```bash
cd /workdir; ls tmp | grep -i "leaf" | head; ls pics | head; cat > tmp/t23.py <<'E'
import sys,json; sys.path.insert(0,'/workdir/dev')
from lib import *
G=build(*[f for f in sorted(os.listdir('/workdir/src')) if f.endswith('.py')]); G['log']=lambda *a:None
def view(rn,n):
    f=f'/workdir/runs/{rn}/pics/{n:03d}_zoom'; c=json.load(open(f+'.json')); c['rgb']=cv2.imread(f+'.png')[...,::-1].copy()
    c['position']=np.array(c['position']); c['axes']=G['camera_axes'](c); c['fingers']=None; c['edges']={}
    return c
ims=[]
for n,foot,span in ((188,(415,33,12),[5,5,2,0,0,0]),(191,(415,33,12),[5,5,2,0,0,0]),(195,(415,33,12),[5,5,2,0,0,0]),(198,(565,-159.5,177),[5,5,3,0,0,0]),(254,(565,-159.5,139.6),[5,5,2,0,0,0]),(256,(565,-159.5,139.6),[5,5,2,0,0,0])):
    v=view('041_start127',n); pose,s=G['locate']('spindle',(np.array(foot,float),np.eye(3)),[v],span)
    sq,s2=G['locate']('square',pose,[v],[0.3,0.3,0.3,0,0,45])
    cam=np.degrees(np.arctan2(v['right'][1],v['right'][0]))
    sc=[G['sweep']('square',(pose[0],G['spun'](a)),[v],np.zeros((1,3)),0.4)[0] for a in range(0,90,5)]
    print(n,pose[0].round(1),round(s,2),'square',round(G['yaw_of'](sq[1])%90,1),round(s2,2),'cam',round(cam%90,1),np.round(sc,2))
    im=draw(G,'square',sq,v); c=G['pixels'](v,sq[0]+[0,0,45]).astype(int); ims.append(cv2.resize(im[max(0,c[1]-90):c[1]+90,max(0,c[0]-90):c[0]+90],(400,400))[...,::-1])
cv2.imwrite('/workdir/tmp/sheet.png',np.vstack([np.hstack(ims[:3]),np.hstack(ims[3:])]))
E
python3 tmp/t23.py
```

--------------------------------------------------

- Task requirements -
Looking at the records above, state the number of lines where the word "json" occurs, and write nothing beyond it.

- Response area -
2